“西野ジャパン”はなぜ続投しなかった? 17年秋にロシア後の体制は決定済み「ポイチも覚悟を持って決断してくれた」

2023年06月29日 サッカーダイジェストWeb編集部

「日本化した日本人らしい、オールジャパン」

17年の秋、西野氏(右)は技術委員長の立場で、森保監督(左)にロシア後のA代表監督を打診していた。(C)Getty Images

 2018年のロシア・ワールドカップで、日本代表はベスト16に進出。チームを率いたのは、開幕2か月前にヴァイッド・ハリルホジッチ監督の解任を受け、技術委員長から指揮官に就任した西野朗。稀代の名将が、元日本代表FWの城彰二氏のYouTubeチャンネルに出演し、当時を振り返った。

 難しい状況で大役を担い、世界の舞台で日本を躍進させた。その手腕を考えれば、ロシア大会後の続投も十分に考えられたはず。城氏が西野氏に問う。「そのまま代表監督をずっと続けるつもりは、まったくなかったんですか?」。

 西野氏に、その選択肢はなかったようだ。すべては1年前に決まっていたからだ。

「17年の秋に、東京オリンピックの監督を決定する時に、(自分は)技術委員長で、その時に、森保(一)にお願いしました。で、あわせて、今、ハリルさんが(日本代表監督を)やっているけど、18年のロシアが終わったあと、一緒に(A代表の監督を)やれないかってことを、ロシアの前の年の秋に、打診しているんだよね」

 日本サッカーの未来を見据え、西野氏には考えがあった。

「これからもう、日本化した日本人らしい、オールジャパンでやってほしいなか、ポイチ(森保監督の愛称)にA代表とオリンピックを合わせて、考えてもらえないかってことを、技術委員長としてお願いしていた」
 
 結果的に、ロシア大会は自らが率いることになった西野氏は、森保監督をアシスタントコーチに招聘。
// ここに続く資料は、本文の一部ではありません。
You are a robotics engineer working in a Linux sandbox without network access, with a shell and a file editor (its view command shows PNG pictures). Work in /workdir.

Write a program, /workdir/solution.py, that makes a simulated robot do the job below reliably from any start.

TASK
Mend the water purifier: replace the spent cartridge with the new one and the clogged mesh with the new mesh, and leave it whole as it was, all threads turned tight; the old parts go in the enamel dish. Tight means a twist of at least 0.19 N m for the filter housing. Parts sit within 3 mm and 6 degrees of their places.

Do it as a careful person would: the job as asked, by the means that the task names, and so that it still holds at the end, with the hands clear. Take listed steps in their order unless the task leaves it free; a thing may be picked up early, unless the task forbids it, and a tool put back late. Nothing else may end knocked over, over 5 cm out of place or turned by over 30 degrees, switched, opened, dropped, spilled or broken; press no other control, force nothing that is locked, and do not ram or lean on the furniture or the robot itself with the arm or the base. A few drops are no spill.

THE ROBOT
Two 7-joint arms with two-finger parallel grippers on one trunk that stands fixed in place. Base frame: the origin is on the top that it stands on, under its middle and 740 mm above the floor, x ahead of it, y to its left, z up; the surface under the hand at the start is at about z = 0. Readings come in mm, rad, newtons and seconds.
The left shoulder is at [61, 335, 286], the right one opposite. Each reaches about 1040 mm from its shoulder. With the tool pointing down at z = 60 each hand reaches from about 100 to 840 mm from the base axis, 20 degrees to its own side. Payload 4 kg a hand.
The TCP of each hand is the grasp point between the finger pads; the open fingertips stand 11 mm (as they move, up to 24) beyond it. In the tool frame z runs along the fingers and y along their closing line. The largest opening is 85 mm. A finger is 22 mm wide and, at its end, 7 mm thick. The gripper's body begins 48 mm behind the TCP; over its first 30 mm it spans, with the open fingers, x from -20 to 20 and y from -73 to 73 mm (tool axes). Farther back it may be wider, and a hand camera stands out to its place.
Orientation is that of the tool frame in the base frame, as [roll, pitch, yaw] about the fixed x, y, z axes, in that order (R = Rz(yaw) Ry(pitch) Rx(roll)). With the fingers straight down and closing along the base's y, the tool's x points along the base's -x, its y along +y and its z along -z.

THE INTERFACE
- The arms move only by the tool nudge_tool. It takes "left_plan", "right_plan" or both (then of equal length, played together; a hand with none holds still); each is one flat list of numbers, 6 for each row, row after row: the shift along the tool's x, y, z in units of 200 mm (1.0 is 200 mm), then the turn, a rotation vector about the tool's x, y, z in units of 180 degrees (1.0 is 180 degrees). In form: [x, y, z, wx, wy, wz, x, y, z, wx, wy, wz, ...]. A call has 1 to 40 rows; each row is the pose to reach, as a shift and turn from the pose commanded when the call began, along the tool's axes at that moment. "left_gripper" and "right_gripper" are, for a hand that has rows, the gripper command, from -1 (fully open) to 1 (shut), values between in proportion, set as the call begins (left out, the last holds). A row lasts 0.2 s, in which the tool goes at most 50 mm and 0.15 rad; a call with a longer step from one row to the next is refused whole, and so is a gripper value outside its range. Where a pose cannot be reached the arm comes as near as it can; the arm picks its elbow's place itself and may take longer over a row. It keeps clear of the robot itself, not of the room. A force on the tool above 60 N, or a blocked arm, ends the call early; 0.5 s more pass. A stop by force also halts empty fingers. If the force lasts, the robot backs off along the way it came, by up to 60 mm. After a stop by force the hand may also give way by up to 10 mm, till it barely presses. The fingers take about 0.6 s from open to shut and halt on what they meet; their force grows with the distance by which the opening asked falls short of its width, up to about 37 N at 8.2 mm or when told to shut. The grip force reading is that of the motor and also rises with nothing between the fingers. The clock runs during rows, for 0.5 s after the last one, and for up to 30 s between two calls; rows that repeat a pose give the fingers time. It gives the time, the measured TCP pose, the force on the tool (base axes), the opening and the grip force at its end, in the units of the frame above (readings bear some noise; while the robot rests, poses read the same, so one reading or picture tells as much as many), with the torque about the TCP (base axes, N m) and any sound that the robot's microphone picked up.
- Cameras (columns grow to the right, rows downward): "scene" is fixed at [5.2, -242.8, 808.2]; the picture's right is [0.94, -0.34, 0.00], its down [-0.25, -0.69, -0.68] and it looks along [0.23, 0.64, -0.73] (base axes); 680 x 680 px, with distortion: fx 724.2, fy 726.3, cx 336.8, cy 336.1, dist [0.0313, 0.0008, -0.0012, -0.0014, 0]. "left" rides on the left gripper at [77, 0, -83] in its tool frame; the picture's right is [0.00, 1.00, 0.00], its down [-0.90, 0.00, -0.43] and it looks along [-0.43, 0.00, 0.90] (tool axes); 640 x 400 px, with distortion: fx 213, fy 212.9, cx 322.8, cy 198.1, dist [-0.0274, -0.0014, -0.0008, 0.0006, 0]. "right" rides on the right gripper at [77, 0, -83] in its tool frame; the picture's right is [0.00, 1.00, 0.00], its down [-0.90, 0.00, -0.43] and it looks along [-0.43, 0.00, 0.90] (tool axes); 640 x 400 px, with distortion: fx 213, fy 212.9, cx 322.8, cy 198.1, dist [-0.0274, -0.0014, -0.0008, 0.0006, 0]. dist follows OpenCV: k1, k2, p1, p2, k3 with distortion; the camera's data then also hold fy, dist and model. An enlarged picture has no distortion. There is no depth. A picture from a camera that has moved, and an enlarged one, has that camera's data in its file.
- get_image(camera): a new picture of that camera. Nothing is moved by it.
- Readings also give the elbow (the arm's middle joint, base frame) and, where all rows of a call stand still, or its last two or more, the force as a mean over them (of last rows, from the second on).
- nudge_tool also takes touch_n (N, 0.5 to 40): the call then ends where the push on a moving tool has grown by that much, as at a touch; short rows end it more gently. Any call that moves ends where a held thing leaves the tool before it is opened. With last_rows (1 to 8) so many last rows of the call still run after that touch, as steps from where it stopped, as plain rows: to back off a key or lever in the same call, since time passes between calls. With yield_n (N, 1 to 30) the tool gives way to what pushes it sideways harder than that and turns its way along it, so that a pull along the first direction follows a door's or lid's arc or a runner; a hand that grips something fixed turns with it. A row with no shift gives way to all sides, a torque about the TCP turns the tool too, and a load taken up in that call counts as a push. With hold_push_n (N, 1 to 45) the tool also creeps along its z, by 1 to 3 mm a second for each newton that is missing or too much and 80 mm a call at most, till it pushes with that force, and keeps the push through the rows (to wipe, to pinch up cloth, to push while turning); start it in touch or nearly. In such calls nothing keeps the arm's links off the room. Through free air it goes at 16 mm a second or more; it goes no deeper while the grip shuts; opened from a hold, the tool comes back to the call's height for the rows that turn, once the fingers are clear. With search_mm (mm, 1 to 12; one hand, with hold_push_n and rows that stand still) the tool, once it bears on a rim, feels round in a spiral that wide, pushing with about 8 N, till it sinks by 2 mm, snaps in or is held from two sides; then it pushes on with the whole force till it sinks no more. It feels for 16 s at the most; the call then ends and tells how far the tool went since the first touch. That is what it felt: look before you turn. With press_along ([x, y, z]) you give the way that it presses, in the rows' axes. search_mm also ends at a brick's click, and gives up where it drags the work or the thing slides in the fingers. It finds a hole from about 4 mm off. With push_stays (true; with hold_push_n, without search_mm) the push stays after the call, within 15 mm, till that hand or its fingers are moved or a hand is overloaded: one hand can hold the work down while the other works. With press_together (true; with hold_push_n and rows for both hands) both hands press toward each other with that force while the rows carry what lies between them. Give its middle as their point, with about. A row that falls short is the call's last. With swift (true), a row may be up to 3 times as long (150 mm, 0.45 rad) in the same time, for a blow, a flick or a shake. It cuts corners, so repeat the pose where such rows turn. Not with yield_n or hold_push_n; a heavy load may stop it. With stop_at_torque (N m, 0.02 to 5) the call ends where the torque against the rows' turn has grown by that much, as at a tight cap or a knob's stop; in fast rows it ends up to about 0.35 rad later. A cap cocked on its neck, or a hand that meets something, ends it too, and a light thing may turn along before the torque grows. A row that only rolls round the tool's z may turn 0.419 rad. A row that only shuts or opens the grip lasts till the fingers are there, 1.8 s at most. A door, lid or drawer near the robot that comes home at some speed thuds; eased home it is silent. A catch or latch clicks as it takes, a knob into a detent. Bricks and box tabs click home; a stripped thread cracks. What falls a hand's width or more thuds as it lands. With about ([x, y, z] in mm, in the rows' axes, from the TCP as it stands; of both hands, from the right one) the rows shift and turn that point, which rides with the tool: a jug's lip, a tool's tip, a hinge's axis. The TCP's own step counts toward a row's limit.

それはもちろん、次のカタールW杯をにらんだ入閣だった。

 それだけに、ロシア大会でいかなる結果であろうとも、「規定路線」に沿って、西野ジャパンは終了し、森保ジャパンが誕生した。

 周知のとおり、カタールW杯で森保ジャパンは、日本史上初の2大会連続ベスト16進出を果たした。西野氏は「バトンタッチをできたかなと思うロシアだった」と語り、「ポイチも覚悟を持って決断してくれた」と感謝する。

 現在は第二次森保ジャパンが26年の北中米大会を目ざしているなか、西野氏は「協会を離れるけど、今もあいつのバックアップは強くさせてもらっている」とのことだ。